KBRN, Baubau: Peristiwa tanah amblas di Kelurahan Katobengke Kecamatan Betoambari Kota Baubau yang terjadi pada Kamis dini hari 14 Januari 2021, masih menyisahkan kekhawatiran masyarakat dan pemerintah setempat. 

"Sebab dalam peristiwa itu, tim kami menemukan tanah mengalami pergeseran dan kondisinya labil. Belum diketahui pasti berapa luasan tanah di wilayah itu yang masih bisa berpotensi amblas, sementara banyak rumah warga diarea itu," ungkap Kepala Dinas Pekerjaan Umum dan Penataan Ruang (PUPR) Kota Baubau, Andi Hamzah dalam keterangannya, Kamis (21/1/2021). 

Karena itu, pihaknya saat ini sedang menguji kondisi bawah permukaan tanah area tersebut menggunakan alat geolistrik. Pengujian secara teknis ini sekaligus untuk memetakan luasan kondisi tanah yang dinilai rawan. 

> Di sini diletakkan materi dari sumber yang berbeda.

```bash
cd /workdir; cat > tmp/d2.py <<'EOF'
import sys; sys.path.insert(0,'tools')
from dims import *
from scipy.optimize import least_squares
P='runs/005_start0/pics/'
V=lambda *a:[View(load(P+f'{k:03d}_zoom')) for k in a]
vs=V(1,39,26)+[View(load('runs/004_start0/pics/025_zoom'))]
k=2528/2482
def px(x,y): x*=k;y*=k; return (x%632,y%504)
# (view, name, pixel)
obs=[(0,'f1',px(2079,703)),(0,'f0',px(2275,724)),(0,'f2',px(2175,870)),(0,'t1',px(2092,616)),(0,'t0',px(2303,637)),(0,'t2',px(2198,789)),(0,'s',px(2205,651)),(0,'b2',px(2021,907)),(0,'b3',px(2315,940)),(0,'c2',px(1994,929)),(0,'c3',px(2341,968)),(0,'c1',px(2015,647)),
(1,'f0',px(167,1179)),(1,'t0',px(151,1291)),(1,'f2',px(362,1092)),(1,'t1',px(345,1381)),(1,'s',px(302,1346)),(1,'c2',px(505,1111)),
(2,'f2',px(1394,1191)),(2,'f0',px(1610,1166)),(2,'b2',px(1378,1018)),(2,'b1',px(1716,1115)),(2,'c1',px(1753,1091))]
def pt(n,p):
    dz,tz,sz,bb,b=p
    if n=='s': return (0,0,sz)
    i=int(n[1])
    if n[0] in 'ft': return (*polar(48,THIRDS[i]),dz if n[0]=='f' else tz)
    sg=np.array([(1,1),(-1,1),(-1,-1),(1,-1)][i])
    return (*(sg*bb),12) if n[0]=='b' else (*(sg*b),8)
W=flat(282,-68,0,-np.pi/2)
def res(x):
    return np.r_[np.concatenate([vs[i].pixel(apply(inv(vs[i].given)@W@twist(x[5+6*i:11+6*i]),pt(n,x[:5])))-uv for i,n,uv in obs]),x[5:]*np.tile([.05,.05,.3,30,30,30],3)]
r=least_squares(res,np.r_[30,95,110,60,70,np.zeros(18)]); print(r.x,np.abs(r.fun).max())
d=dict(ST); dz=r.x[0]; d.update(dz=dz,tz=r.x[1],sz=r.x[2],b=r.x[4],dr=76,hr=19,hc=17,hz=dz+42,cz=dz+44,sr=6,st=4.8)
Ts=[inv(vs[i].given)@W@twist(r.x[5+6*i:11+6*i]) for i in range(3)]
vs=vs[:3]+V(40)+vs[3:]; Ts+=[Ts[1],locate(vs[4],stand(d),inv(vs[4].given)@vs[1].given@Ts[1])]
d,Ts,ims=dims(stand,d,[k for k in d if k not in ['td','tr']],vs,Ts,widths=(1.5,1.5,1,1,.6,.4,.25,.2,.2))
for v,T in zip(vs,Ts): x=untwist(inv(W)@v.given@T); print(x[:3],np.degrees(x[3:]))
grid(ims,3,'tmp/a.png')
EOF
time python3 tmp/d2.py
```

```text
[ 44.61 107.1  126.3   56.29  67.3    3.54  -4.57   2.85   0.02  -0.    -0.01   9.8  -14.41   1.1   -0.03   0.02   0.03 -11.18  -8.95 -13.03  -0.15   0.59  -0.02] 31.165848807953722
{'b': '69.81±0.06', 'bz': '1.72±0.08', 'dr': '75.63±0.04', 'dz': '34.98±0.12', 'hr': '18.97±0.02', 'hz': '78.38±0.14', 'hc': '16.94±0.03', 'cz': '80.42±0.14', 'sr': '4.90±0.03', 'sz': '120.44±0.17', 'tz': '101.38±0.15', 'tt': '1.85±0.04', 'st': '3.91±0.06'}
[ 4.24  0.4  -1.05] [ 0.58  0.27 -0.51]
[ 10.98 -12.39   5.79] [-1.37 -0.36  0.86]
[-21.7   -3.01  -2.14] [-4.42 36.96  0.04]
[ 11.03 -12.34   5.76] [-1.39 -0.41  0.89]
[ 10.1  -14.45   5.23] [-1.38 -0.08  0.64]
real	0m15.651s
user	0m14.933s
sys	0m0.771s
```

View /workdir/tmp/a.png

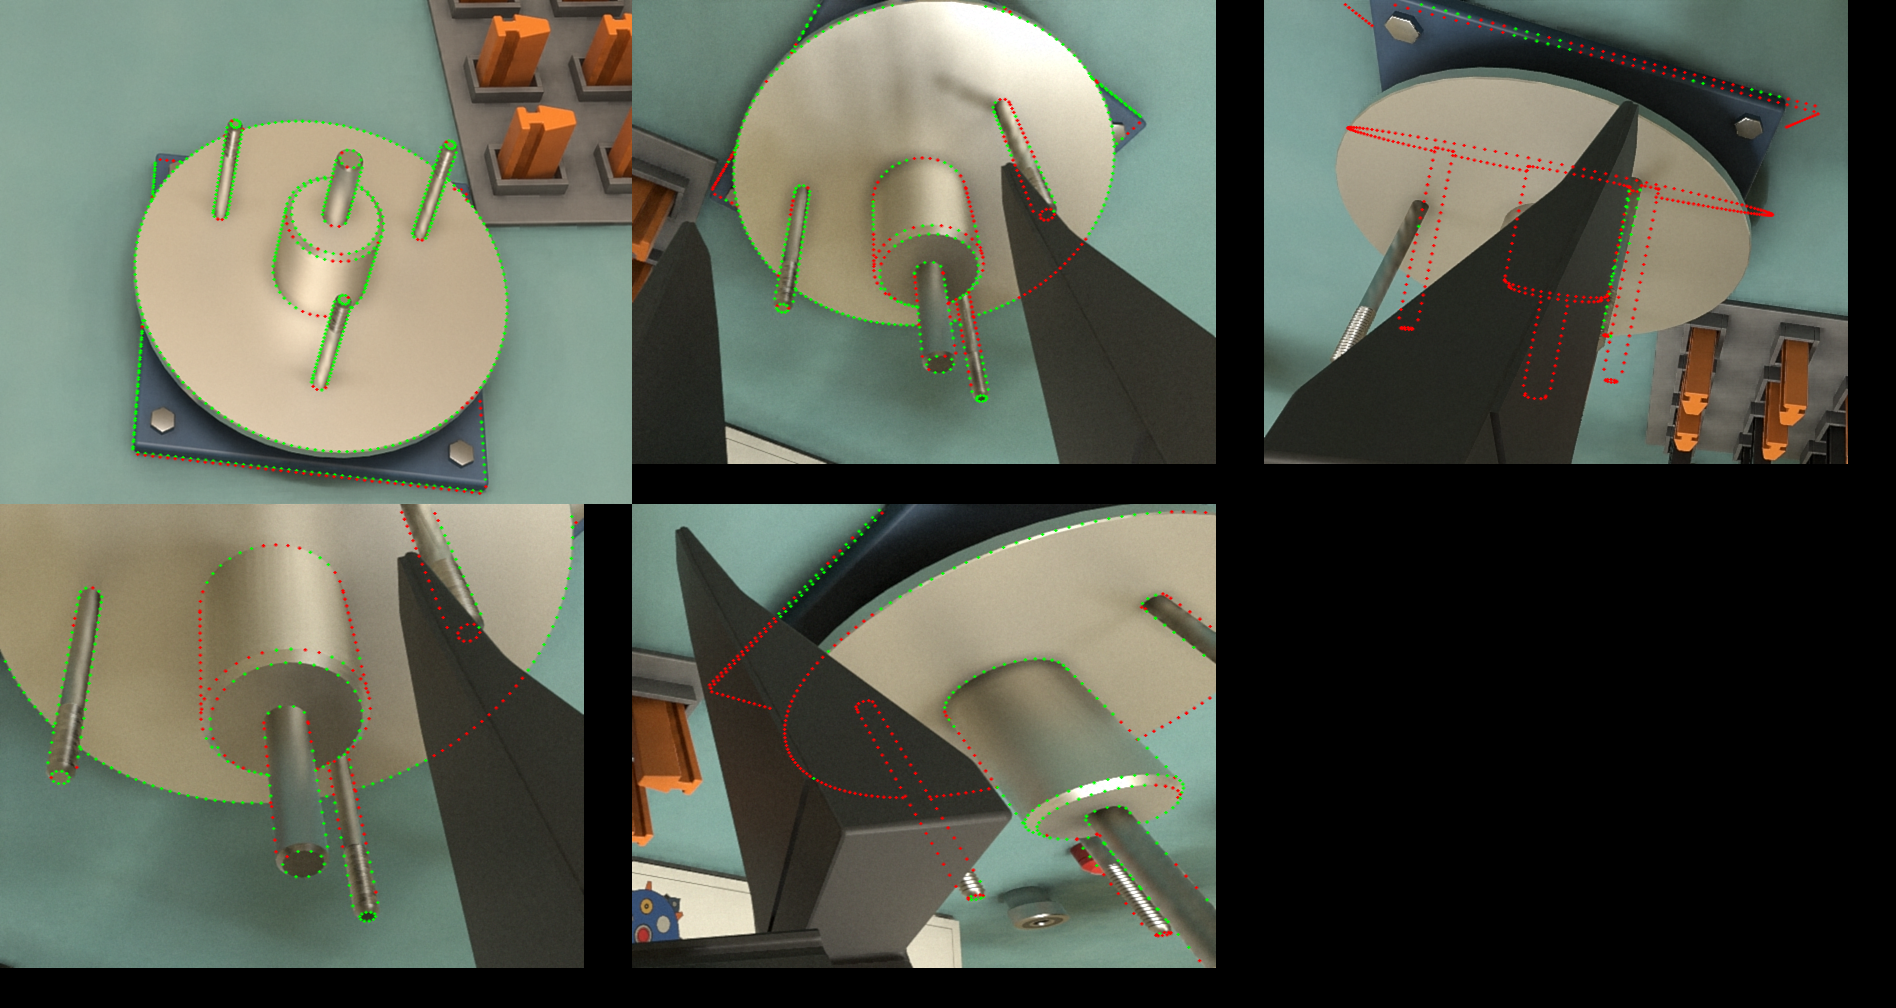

"Karena ada asumsi bahwa kemungkinannya area itu banyak rongga-rongga di bawah tanah yang membuat terjadinya longsor. Dan yang kita takutkan ini karena kemungkinannya jangan sampai berdampak luas. Tapi kita harapkan semoga tidak," tuturnya.

Andi mengatakan, nantinya hasil dari pengujian tim ahli akan diumumkan kepada masyarakat sebagai rekomendasi apakah di area itu masih layak ditempati warga atau tidak. 

Saat ini kata dia, akses jalan diarea tersebut masih ditutup sementara untuk kendaraan roda empat dan hanya roda dua yang dibolehkan lewat. Sedangkan 10 kepala keluarga yang terdampak bencana tanah amblas saat ini masih bertahan di rumah keluarga dengan total sebanyak 42 jiwa.